1 Answer Dan, The voltage to the safety valve should be 3.2 to 3.6 vac. If there is proper voltage then the valve would be faulty. As for the issue with the electrode not sparking you would want to a continuity test on the electrodes but also on the wires going to the electrodes. You may have a cracked or damaged electrode. Read More...
Al July 31, 2015 for Model Number fgfl67hsg The top burners would not light, I replaced the regulator, now the oven lights but heats up slowly is the safety valve bad?
1 Answer Al, You will want to test the resistance of the oven sensor to ensure that the sensor is good. The resistance should be approximately 1090 ohms at room temperature of 77 degrees. When the temperature goes up you will have to add 2 ohms per 1 degree that it goes up. If the sensor does not have the proper resistance then the sensor will need replaced. Read More...

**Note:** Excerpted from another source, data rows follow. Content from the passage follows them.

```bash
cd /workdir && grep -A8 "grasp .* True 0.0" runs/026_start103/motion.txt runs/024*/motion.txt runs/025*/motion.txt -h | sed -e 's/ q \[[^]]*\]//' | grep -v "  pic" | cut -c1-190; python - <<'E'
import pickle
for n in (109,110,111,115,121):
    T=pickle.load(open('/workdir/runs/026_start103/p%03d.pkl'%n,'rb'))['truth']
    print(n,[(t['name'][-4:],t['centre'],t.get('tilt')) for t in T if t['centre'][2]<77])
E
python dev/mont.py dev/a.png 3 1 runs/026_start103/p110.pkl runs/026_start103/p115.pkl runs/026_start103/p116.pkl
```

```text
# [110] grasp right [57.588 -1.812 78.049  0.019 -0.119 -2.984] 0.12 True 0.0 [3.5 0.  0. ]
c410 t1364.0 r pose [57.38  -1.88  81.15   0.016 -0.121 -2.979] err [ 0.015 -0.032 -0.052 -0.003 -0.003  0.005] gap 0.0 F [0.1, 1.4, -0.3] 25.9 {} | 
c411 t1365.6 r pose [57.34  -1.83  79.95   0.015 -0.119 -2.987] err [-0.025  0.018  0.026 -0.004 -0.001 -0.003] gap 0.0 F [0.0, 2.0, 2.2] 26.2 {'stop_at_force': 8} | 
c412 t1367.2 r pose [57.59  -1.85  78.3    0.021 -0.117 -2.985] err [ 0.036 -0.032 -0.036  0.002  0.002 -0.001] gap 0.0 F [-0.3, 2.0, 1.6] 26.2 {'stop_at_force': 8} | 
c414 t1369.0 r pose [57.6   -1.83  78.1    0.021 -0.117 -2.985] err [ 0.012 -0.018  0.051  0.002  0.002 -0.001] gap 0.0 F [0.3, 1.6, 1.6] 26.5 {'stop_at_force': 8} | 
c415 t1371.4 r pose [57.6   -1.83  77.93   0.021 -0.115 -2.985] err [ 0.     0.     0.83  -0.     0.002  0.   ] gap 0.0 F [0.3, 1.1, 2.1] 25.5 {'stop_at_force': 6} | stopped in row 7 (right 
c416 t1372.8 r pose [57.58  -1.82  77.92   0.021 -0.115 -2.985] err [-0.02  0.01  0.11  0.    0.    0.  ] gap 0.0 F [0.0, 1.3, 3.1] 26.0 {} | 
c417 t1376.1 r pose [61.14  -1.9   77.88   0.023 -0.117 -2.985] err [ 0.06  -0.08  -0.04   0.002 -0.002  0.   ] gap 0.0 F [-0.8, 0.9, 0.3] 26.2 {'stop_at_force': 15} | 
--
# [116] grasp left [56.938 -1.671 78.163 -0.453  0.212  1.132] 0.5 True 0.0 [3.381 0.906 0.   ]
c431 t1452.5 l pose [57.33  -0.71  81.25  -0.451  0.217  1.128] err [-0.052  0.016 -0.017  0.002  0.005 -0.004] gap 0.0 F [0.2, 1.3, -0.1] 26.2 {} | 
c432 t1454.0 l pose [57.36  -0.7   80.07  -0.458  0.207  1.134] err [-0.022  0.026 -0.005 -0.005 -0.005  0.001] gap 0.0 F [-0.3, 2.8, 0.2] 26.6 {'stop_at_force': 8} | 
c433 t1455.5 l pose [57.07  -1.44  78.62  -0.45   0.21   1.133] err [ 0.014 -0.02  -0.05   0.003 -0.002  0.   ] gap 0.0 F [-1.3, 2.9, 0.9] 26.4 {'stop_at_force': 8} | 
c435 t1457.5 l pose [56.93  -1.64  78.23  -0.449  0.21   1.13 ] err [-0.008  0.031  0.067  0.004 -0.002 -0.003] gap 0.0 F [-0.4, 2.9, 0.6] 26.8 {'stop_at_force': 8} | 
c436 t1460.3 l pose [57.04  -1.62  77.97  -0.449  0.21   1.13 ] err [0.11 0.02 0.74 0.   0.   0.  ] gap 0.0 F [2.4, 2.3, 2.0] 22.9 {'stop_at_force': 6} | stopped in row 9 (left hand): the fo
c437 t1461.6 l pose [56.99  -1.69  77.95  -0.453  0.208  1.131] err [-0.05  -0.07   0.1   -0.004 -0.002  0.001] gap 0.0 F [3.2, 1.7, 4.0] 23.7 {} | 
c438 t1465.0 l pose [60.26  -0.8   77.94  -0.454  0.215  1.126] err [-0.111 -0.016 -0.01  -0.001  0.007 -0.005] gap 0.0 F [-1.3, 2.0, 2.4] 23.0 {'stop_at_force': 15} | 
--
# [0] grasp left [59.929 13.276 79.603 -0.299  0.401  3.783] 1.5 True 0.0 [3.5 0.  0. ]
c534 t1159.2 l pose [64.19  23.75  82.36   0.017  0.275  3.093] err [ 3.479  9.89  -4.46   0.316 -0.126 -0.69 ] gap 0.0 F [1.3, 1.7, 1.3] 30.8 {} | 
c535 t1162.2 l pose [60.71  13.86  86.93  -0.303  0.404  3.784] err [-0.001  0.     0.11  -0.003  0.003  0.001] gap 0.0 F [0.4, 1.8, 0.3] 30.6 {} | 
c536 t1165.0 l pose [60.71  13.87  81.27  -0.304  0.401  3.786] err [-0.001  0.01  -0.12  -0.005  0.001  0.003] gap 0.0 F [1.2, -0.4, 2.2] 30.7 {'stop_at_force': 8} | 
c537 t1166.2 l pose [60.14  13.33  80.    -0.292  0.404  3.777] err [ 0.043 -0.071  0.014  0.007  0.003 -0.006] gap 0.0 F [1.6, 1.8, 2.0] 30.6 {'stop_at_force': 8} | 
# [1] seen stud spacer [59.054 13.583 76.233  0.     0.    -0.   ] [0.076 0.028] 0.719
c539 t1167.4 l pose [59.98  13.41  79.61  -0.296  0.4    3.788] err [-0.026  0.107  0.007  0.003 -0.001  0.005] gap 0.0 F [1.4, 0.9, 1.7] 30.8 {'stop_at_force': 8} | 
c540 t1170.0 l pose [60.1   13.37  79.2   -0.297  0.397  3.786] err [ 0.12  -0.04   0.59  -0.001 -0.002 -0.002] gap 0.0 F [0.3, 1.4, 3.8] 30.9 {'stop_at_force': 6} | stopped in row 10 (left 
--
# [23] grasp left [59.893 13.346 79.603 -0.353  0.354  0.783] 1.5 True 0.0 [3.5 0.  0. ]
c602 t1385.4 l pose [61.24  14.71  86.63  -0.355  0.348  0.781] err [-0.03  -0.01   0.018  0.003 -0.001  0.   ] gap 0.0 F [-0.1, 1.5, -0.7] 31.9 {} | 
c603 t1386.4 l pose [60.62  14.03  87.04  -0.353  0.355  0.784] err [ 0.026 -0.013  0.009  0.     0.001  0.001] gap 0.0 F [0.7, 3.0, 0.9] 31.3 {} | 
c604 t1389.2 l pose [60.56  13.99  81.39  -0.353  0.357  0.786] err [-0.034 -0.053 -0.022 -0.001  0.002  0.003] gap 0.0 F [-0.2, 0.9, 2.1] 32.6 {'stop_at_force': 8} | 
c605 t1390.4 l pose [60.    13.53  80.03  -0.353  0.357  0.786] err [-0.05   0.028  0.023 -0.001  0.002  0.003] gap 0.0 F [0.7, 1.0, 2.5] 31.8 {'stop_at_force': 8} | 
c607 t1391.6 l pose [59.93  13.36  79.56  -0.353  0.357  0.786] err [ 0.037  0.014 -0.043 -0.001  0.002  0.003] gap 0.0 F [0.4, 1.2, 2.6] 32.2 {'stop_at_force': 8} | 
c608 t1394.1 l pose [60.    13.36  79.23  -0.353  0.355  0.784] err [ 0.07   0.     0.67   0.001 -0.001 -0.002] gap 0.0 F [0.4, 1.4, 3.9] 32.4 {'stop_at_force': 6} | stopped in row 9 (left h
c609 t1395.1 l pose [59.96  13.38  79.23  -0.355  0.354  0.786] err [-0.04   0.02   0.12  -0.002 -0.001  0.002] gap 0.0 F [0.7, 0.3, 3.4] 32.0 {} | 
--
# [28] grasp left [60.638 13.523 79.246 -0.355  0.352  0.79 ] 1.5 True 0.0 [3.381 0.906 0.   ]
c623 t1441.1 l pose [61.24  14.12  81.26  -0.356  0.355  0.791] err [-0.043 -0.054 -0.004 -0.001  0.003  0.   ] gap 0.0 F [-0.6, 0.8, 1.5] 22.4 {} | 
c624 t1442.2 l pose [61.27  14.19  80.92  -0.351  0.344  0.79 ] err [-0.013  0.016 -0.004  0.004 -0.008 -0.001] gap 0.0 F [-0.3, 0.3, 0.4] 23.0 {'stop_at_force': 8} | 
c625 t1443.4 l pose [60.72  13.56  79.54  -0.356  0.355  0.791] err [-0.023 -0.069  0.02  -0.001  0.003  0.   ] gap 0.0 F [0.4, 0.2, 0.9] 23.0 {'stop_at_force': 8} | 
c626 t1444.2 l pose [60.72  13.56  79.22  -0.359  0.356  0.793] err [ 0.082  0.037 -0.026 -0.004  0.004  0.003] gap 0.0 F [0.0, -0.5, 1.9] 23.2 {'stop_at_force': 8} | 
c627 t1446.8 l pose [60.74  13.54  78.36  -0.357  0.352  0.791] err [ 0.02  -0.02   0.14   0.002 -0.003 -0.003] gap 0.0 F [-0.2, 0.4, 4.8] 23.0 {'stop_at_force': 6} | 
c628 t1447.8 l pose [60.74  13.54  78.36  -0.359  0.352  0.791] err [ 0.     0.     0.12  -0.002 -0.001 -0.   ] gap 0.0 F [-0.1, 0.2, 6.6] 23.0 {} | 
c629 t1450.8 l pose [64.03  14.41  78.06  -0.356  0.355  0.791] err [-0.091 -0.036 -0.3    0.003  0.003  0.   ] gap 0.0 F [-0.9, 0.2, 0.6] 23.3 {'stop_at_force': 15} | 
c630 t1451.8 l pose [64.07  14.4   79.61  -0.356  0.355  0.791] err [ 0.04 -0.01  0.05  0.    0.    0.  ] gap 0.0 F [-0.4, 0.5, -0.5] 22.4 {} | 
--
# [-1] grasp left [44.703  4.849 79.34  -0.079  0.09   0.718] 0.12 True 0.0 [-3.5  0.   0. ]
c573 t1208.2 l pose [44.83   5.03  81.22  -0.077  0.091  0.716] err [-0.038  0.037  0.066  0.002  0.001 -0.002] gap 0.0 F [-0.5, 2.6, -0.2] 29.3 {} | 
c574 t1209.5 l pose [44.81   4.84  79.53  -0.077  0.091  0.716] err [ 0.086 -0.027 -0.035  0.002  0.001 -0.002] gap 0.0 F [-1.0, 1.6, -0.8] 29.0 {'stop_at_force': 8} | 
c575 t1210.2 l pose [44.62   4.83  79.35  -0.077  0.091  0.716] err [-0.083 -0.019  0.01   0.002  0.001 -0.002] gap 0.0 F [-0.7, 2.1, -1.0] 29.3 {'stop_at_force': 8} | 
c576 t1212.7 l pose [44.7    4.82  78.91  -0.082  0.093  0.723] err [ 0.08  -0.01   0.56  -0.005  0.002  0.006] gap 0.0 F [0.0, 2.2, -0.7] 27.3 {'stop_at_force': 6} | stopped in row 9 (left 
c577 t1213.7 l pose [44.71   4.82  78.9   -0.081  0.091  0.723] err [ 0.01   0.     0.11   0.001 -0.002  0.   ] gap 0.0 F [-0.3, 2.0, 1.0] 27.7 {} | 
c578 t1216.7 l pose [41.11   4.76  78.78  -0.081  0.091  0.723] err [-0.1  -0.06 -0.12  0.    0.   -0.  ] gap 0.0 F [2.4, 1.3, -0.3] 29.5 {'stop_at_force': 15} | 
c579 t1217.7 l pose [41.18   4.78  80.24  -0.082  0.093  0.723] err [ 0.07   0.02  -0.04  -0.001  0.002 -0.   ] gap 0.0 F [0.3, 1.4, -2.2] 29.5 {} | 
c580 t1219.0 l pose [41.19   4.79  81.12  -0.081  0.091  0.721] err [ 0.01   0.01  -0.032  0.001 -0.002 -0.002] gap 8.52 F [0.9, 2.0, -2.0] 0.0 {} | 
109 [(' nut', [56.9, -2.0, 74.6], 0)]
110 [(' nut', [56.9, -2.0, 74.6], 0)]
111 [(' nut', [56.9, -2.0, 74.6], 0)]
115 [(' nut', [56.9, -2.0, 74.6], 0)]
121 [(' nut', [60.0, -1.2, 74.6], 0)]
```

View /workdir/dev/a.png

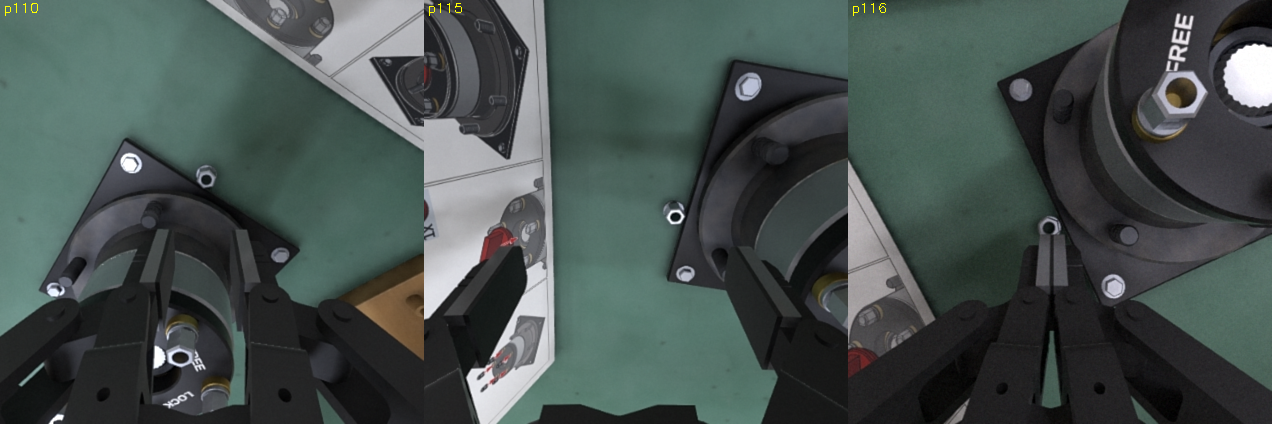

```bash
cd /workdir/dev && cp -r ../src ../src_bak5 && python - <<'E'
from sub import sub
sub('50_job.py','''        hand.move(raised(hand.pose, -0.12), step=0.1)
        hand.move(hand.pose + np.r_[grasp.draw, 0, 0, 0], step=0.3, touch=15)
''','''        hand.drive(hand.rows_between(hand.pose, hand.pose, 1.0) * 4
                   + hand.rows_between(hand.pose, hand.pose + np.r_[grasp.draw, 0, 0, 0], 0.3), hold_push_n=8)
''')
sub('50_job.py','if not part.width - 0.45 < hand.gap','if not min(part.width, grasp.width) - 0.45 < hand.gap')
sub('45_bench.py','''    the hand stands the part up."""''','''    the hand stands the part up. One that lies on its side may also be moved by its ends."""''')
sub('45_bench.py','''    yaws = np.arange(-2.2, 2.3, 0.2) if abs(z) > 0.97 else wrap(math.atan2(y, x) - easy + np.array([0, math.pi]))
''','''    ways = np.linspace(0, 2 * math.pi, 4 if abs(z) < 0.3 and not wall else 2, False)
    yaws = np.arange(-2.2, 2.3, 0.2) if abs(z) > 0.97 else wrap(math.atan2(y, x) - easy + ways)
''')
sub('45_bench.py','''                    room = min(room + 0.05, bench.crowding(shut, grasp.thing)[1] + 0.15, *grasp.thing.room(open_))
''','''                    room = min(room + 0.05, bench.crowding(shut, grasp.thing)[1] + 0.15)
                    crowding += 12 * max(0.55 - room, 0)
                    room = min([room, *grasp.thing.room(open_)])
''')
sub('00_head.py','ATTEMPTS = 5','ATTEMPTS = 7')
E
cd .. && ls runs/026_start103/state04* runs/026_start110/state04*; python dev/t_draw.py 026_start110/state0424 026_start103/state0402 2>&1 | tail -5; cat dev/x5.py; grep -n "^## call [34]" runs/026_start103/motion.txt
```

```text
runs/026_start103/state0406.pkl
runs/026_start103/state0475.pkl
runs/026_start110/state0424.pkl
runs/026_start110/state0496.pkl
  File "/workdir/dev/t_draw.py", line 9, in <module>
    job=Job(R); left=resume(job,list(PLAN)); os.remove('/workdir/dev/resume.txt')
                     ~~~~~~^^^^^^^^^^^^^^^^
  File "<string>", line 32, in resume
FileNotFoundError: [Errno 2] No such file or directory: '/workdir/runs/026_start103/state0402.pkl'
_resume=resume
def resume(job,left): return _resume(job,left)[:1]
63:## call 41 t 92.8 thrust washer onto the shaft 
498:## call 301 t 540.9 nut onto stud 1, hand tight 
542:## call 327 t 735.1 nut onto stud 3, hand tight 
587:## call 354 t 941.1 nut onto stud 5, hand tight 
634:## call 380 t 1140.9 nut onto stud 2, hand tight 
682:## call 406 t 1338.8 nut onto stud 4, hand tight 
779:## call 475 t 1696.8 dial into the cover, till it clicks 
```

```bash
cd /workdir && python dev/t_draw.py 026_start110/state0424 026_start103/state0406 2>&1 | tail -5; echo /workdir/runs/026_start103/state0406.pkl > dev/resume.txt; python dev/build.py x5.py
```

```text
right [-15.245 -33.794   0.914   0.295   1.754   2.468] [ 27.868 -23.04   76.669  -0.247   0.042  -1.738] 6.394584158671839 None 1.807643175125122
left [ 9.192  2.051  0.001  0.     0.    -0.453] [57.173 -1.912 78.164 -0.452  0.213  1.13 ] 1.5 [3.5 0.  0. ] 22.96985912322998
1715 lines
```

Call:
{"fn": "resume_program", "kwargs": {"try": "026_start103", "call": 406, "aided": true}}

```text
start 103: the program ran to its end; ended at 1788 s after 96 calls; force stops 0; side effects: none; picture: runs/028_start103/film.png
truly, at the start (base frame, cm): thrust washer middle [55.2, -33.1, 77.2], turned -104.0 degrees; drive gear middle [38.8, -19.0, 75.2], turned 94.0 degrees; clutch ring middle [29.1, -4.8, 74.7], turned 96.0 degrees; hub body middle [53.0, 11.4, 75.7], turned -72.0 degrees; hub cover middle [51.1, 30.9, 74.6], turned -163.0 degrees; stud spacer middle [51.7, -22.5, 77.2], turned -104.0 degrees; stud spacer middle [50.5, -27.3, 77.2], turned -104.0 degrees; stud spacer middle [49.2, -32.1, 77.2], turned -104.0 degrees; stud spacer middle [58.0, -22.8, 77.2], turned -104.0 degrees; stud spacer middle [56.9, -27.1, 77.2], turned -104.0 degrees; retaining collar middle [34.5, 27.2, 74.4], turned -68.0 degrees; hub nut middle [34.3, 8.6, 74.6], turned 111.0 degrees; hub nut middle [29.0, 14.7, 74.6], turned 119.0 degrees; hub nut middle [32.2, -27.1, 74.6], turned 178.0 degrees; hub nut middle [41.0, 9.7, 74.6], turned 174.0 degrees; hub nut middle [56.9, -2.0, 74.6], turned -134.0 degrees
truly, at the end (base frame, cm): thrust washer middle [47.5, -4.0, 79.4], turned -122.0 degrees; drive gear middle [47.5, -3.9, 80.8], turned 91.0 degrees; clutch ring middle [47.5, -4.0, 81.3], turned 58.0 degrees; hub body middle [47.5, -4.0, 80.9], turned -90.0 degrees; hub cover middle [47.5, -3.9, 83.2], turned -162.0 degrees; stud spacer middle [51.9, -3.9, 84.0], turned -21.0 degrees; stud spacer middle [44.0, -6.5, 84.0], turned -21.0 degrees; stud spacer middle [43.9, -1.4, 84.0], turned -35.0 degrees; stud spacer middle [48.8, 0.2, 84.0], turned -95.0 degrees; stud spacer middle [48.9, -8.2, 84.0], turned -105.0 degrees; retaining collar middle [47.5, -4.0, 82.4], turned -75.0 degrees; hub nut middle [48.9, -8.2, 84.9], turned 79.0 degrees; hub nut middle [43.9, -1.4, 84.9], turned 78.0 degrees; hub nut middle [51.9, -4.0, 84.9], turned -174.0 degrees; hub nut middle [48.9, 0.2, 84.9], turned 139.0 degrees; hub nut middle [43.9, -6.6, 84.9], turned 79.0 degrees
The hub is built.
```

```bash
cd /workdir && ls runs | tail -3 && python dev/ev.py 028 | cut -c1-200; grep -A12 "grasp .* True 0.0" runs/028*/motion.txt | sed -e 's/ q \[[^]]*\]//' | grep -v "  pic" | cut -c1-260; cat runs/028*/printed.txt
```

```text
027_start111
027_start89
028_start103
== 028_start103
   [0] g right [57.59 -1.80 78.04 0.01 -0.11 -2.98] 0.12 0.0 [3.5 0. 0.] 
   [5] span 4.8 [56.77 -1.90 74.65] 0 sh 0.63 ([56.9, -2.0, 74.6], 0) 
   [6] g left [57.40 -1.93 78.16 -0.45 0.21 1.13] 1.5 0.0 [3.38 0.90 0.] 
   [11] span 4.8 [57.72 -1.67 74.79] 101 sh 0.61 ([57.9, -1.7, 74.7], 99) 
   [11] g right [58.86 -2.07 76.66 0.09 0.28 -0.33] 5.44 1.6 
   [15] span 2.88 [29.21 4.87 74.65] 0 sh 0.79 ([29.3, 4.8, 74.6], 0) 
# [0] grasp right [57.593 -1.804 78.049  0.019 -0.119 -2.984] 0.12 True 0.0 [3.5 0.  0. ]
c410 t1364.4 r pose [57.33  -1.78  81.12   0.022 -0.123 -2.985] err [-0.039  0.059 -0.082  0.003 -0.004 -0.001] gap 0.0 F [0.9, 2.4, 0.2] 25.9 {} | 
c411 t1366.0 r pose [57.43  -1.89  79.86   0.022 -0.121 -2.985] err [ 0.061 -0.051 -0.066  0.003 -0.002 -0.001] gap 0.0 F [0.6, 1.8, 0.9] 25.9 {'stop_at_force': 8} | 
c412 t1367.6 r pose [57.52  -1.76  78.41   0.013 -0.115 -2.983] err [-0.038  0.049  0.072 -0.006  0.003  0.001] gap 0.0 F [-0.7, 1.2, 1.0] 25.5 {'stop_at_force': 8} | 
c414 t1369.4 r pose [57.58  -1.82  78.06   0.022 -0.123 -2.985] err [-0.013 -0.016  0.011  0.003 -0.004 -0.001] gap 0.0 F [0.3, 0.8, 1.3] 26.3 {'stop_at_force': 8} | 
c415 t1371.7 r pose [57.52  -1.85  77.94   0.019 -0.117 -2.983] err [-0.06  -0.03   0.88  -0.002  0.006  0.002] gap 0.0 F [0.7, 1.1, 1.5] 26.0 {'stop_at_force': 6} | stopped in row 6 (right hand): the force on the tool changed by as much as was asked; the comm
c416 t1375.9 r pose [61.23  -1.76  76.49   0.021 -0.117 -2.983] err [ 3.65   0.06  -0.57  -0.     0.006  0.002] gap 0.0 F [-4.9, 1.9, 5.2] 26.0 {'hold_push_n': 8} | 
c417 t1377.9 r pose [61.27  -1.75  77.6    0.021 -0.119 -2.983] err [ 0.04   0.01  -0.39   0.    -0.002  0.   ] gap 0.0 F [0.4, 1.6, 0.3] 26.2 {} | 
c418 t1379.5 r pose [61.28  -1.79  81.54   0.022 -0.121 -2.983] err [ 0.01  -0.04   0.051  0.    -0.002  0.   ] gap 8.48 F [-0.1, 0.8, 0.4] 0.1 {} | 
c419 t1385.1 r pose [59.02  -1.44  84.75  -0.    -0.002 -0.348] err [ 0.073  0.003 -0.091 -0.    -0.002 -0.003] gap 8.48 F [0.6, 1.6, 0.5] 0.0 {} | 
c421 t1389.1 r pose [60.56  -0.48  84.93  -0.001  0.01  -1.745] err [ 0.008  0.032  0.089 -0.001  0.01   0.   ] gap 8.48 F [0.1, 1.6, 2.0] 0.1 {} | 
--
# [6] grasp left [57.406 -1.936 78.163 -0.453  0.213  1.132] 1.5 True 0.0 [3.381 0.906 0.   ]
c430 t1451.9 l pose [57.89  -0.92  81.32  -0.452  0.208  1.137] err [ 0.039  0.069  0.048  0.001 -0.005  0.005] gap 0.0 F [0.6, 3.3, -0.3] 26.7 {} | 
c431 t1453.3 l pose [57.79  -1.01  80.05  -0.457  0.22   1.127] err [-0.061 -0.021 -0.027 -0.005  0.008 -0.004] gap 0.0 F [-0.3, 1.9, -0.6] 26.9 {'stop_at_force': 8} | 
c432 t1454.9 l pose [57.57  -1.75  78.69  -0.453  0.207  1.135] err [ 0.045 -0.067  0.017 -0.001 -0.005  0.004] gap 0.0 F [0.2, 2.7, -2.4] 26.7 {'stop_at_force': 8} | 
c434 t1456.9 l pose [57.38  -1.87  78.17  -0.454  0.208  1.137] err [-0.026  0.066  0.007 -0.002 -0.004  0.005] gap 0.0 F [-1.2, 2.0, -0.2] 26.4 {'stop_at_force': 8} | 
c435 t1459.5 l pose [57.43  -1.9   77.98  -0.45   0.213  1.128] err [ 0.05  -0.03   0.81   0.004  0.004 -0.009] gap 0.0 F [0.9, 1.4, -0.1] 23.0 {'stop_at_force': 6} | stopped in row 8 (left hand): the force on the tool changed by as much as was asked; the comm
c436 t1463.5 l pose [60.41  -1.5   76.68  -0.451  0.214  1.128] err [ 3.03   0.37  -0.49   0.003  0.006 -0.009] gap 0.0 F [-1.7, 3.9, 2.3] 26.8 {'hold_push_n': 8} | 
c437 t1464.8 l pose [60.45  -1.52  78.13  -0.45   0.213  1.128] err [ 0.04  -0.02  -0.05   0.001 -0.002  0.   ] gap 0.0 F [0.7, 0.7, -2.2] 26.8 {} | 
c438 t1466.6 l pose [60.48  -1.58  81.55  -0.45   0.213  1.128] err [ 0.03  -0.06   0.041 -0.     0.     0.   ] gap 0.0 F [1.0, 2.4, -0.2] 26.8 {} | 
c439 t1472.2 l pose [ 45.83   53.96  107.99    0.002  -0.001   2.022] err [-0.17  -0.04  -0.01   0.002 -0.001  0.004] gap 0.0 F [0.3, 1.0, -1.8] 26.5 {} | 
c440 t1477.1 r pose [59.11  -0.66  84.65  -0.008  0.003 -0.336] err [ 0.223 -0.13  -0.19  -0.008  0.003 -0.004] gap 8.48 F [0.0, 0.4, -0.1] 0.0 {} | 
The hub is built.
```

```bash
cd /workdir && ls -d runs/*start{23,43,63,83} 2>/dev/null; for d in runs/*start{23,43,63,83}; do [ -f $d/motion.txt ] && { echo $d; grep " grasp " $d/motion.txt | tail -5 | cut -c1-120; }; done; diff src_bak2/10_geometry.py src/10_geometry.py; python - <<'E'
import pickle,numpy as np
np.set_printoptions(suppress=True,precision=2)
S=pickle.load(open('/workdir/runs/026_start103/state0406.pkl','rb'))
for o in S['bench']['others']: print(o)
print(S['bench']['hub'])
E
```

Chris L March 31, 2014 for Model Number Frigidaire FGF368GCE I recently received a range from my brother-in-law. It was working ok, but I noticed it had a high-pitched squeal whenever I turned it on. I had a gas guy come out and he thought I was getting too much gas to my house. Sure enough, I had the gas company come out and they said there was 3/4 PSI getting to my water heater downstairs which is about 3 times more than it can handle. I am having the gas guy come back out and put gas regulators at each gas appliances but in the meantime, my range has had an issue with the Oven/Broiler. The top burners come on (Even though they make a horrible squeal) but the Oven/Broiler will not come on at all. I have looked at both and the elements light up but I do not hear or smell gas. I am concerned that the valve that feeds these may be damaged but I want to know if there is a way to test the valve before replacing it (As it is a fairly costly piece) or could it be something else like maybe the switch on the back got partially turned off, electric control board, etc.
1 Answer Chris, Test for 3.2-3.6 amps at the gas safety valve with the igniter turned on. If the voltage is there, you have a bad safety valve. If the voltage is low, you have a weak igniter and the igniter will need to be replaced. You can test this with a multi-meter TJMA-DMT3. Here is a link on how to use a multi-meter. http://forum.appliancepartspros.com/oven-repair-including-ranges-cooktops/4810-how-check-continuity-ohmmeter.html Read More...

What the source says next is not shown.